Channels of distribution
There is no area of greater inertia and dangerous legacy thinking than distribution channels. Companies have too many distributors, which creates umpteen problems at point of sale. There is always a recurring fear that — because we’re dealing with the sharpest side of the marketing machine, the place where products are sold — any change in distribution systems might impact sales. Suggest cutting advertising and the rest of the company kisses you like a long-lost brother. Recommend a reduction in distributors or retail infrastructure and you’re persona non grata.
The simple truth is, distribution should always reflect the business strategy of the company behind it. If you are a simple, direct brand, operate a simple, direct distribution system.
Consumer trends
Australian consumers are steering towards a simpler way of life and increasing their preference for local brands, according to Boston Consulting Group’s COVID-19 Australian Consumer Sentiment Snapshot, released in May.

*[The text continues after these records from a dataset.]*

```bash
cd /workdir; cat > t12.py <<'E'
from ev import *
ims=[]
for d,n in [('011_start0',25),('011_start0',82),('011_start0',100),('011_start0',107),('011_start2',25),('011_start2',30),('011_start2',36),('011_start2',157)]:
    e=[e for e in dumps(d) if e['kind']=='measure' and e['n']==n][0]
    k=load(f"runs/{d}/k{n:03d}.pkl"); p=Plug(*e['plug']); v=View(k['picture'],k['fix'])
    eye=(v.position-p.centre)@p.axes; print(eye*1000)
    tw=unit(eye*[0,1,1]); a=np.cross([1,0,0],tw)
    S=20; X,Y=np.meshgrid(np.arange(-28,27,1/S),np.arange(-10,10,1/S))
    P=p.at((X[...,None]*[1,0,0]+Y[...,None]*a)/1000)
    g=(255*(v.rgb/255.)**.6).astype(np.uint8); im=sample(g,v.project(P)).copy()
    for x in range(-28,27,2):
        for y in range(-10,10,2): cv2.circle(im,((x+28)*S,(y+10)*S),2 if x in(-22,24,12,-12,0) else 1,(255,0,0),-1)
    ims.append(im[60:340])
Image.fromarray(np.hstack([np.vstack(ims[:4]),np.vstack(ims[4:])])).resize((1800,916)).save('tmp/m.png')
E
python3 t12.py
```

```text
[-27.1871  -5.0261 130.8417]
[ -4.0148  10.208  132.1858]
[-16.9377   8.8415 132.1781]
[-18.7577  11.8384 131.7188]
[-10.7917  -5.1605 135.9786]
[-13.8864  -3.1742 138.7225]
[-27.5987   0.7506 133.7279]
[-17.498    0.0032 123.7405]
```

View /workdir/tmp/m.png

Willingness to buy Australian brands has grown dramatically, with 37 per cent of consumers saying they would purchase locally — up 56 per cent from 2016. Institutions at the forefront of the crisis (healthcare, supermarkets and governments) have seen rapid gains in trust. Respondents expected to cut spending on travel (down 70 per cent) and luxury brands and products (down 45 per cent). They expected to spend more on daily essentials (up 31 per cent). Digital technology use by consumers has undergone a step change, with consumers purchasing through digital channels rising from 39 to 76 per cent in the past four years. COVID-19 drove more baby boomers to buy online for the first time while existing purchasers broadened their purchase categories. And, from Spiderman-like wrist-mounted disinfectant sprays to wristbands that buzz when you’re about to touch your face, a wealth of new COVID-19 products are on the way.

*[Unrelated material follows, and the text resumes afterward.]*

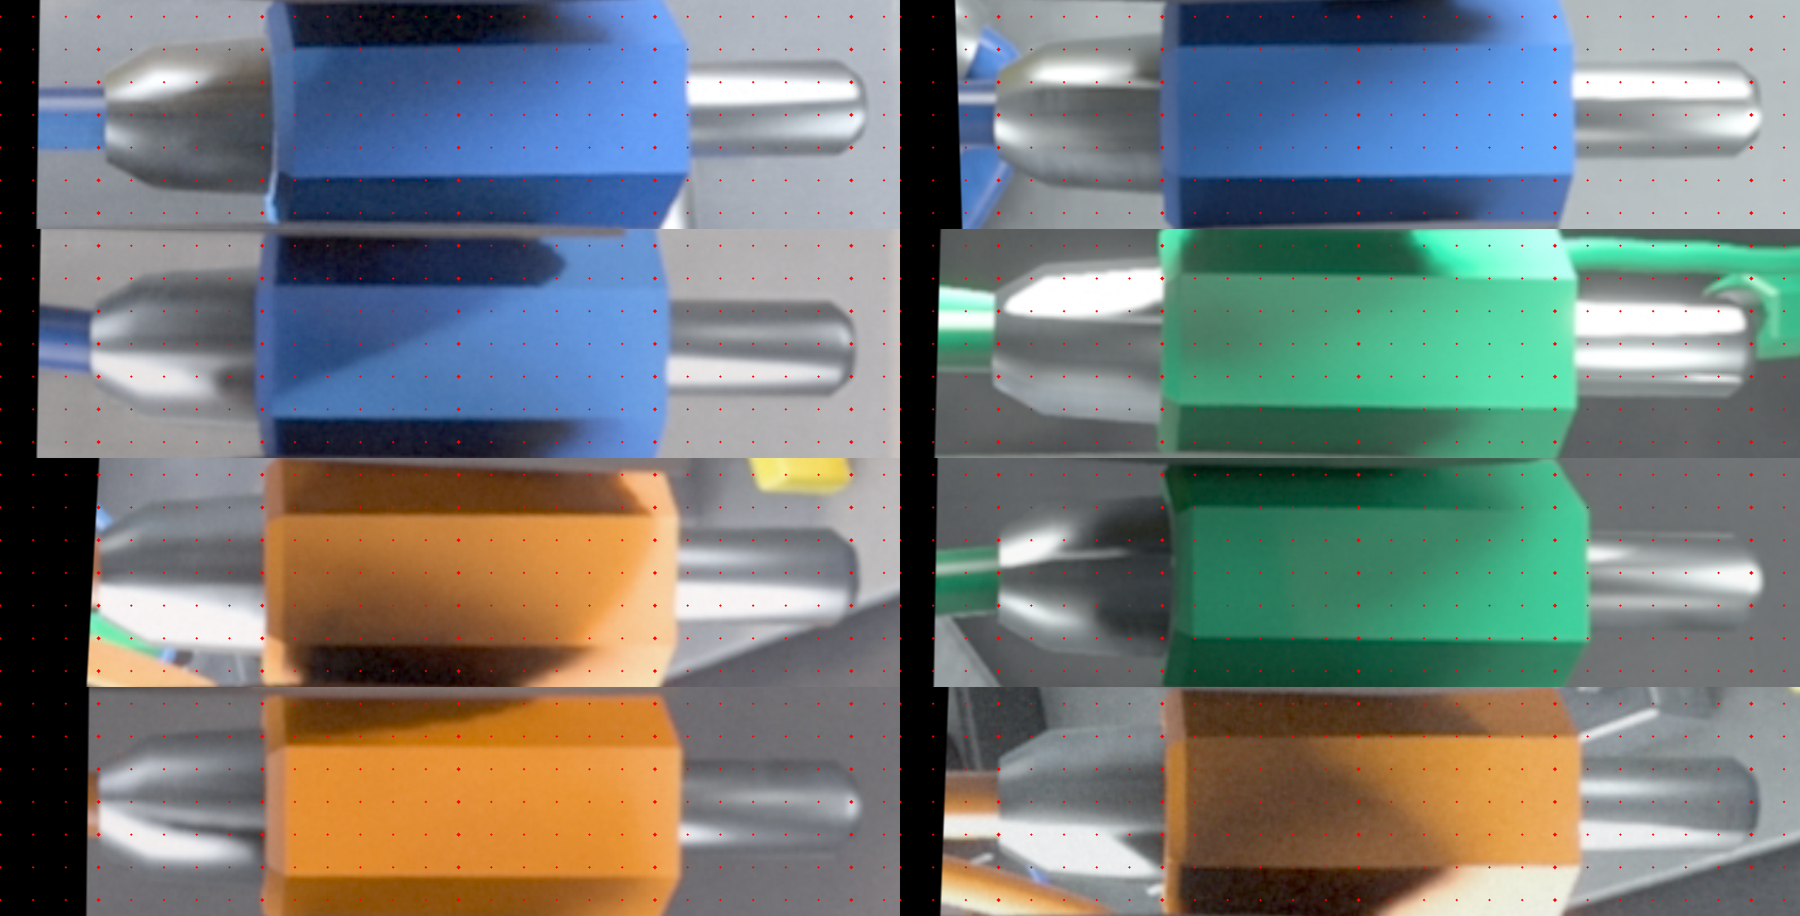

“Australians might feel nostalgic for a desire to return to normalcy — in line with other countries — but consumers’ predicted behaviour says ‘normal’ might be a long time coming,” says the report.
Marketing budgets
The biggest scandal in marketing is the way budgets are set each year. Most marketing departments are “given” their marketing budget after the finance team has (a) worked out how much money the company will make next year; and (b) applied a totally bogus percentage of sales to that number. It’s nonsense, but impossible to stop because the cycle of the business and the power of financial precedent are impossible to depose. Until now.
With most firms not expecting to resume advertising until September or later, a once-in-a-lifetime opportunity emerges to think about marketing budgets more deeply and avoid the traditional cyclical nonsense of top-down advertising-to-sales ratios. It’s normally hard to get a company to consider zero-based budgeting because it’s such a total shift in approach. But coronavirus has created a temporary zero base for many companies. They’ve had to stop spending marketing money and have in many cases also stopped receiving sales revenues. That means the budget clock has stopped.
You now have a rare opportunity to see marketing as an investment and make a new case for marketing money based on what it can do for the business, rather than on what was spent last year. Most companies will cut their marketing budgets for the rest of 2020. Many will cease their marketing spend completely.
The smart ones will spend to keep their brand salient and out there in the market.
Mark Ritson is a brand marketing consultant who has taught at Melbourne Business School, London Business School and MIT. This is an edited version of an article published in Marketing Week.